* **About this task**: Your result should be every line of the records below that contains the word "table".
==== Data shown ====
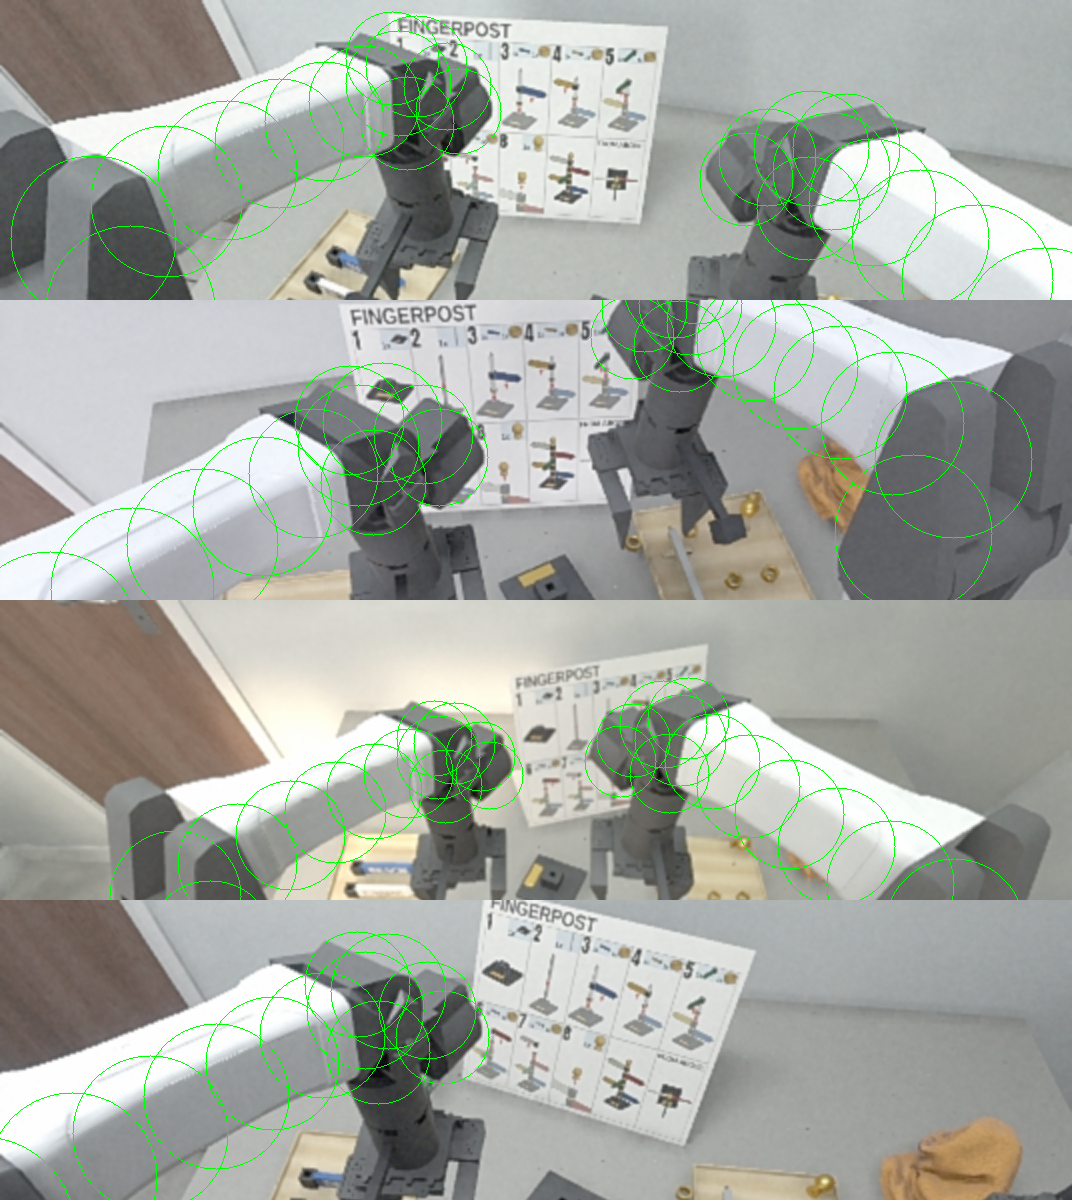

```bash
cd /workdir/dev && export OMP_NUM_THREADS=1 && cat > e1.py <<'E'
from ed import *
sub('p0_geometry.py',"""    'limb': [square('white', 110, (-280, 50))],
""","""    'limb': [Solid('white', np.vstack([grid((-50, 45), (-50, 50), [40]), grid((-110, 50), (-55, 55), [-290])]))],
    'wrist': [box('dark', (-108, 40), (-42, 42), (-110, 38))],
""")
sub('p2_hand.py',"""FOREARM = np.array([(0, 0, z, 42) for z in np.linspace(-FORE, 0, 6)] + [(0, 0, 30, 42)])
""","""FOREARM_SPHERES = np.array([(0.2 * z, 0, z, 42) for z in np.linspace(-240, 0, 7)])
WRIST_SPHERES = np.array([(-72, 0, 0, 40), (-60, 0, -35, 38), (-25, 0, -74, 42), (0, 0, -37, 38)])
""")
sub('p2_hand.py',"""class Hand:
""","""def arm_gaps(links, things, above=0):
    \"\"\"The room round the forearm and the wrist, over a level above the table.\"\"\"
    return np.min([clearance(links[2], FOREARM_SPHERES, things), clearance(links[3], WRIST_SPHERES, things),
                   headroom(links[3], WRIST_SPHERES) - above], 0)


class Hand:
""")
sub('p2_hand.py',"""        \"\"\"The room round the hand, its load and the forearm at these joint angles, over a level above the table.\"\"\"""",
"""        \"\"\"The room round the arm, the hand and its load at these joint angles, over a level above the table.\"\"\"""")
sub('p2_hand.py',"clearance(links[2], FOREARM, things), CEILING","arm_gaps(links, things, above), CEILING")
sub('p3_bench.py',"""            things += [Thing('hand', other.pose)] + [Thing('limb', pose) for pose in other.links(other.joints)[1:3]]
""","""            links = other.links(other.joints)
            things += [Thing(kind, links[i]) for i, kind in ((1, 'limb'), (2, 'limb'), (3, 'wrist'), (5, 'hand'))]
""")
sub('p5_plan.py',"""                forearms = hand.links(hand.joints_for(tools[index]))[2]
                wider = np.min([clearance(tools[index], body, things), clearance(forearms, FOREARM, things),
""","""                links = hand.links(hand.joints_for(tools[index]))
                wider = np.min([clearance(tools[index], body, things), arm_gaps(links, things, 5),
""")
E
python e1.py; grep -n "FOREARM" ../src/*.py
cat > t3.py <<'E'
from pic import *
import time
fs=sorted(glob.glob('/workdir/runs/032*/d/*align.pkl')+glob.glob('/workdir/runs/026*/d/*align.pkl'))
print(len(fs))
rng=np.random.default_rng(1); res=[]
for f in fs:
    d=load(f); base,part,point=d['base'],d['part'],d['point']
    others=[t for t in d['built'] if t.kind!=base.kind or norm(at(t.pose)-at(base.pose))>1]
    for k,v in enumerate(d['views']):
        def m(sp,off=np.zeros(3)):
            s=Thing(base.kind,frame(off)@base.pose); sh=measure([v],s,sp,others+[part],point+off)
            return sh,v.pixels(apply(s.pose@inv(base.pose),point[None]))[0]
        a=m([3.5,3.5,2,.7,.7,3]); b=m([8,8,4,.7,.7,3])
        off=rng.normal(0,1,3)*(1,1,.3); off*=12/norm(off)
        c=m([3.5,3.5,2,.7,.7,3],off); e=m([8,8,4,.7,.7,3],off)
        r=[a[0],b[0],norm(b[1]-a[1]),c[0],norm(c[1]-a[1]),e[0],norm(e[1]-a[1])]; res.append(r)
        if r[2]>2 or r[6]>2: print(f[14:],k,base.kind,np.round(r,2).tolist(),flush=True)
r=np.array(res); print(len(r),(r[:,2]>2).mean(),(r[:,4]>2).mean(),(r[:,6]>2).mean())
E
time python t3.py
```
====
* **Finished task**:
    \"\"\"The room round the forearm and the wrist, over a level above the table.\"\"\"
sub('p2_hand.py',"""        \"\"\"The room round the hand, its load and the forearm at these joint angles, over a level above the table.\"\"\"""",
"""        \"\"\"The room round the arm, the hand and its load at these joint angles, over a level above the table.\"\"\"""")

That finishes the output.